Dans une lettre adressée à l’ambassadrice américaine en Haïti Michel J. Sison, la députée démocrate, membre du Black Caucus l’invite à utiliser son expérience diplomatique et son son influence auprès du gouvernement haïtien pour s’opposer à des élections dans les conditions prévues. “ Pourtant au milieu du chaos et de cette violence, le gouvernement haïtien dirigé par le président Jovenel Moise lance des élections déjà perçues comme illégitimes et inconstitutionnels », écrit-elle.
Elle rappelle au représentant du gouvernement américain en Haïti que la constitution haïtienne prévoit la façon de former un CEP. Il doit être composé de 9 membres représentant différents secteurs de la société haïtienne à savoir les églises catholiques et protestantes, les organisations de droits de l’homme, l’université et le secteur privé. Tous ces secteurs ont boudé l’invitation du pouvoir à y participer. Elle rappelle aussi que lorsque les membres du CEP passé devaient démissionner ils avaient clairement appelé le pouvoir à entamer un dialogue en vue d’un large accord autour des élections.

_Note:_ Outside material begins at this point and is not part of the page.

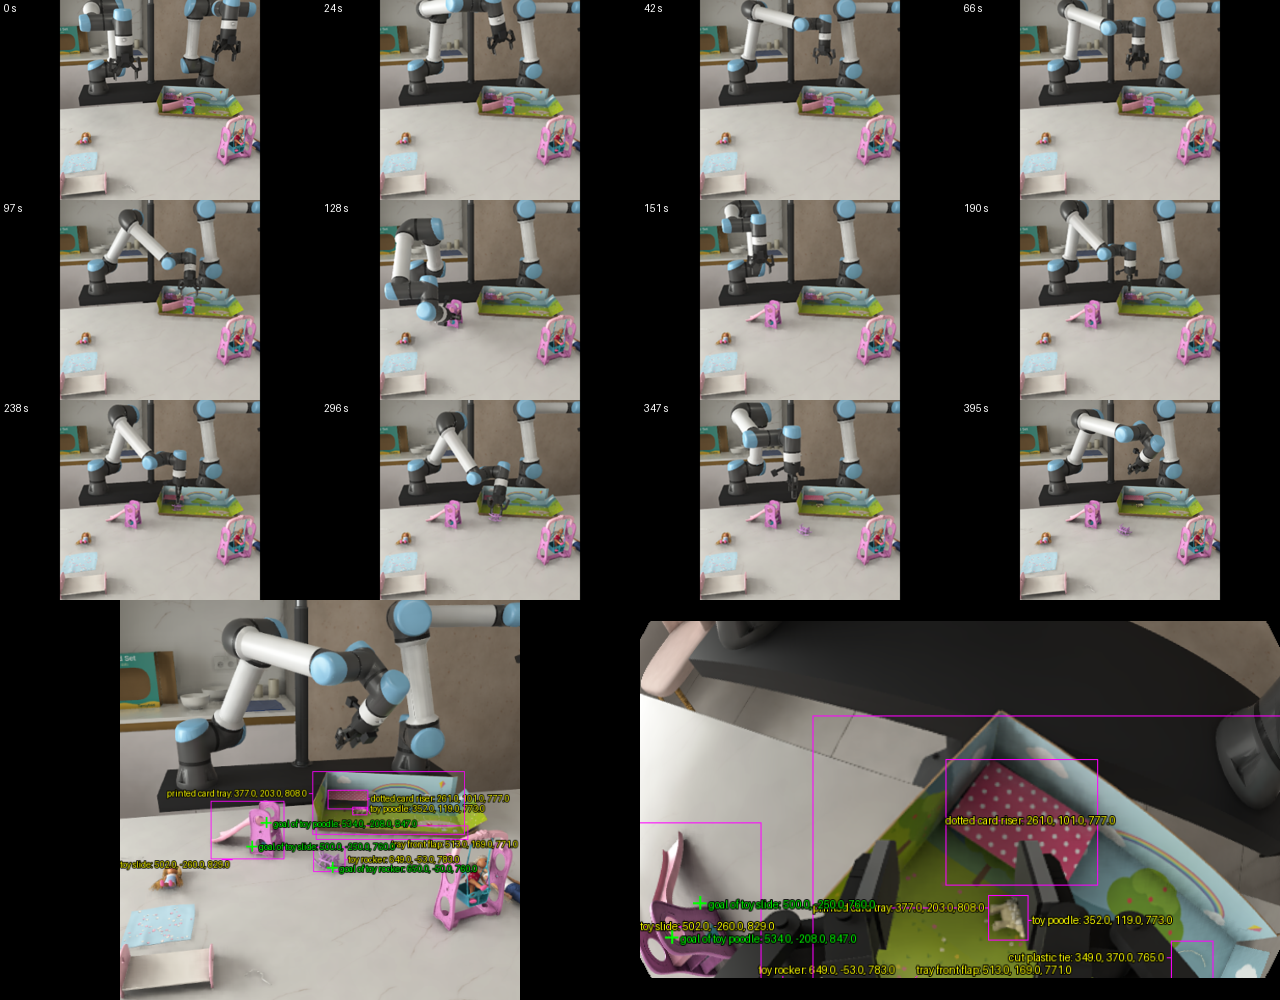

Maxime Waters attire l’attention sur le fait que le président haïtien ait décidé de manière unilatérale de former et d’installer un CEP inconstitutionnel et dont la prestation de serment n’a pas été acceptée par la la Cour de Cassation, la plus haute instance judiciaire en Haïti. Selon la congresswoman, la démarche du pouvoir est d’autant plus inquiétante qu’il a donné mandat au CEP déjà contesté, la mission d’organiser un référendum pour changer la constitution, une attitude qui rappelle étrangement le dictateur Papa Doc, dit-elle, à Michèle J. Sison considéré comme le plus grand soutien de Jovenel Moise.
Maxime Waters a d’un autre côté fait état des déclarations du Monseigneur Pierre André Dumas qui avait dénoncé un membre de l’actuel gouvernement l’accusant d’avoir tenté de le corrompre en lui proposant un poste de ambassadeur à Vatican moyennant la désignation par l’Eglise Catholique d’un représentant au Conseil Électoral Provisoire.
La violence qui prend ses droits dans le pays est aussi abordée par la députée démocrate qui, en mai dernier, avait envoyé une première correspondance dans laquelle elle avait exigé l’arrestation du chef de gang Jimmy Chérisier alias Babecue. Elle s’étonne que le gouvernement ne parvienne toujours pas à arrêter l’ex policier en dépit de son implication dans plusieurs massacres documentés par les organisations de droits de l’homme tels le RRNDH, le Human Rights et la DCPJ, dénonçant au passage les cas d’assassinats de Me Monferrier Dorval, de l’homme d’affaire Michel Saieh et du travailleur de presse Frantz Adrien Bony.
Elle a aussi dénoncé l’implication des forces de l’ordre dans plusieurs exactions sur la population et l’utilisation de la force excessive contre des manifestations populaires.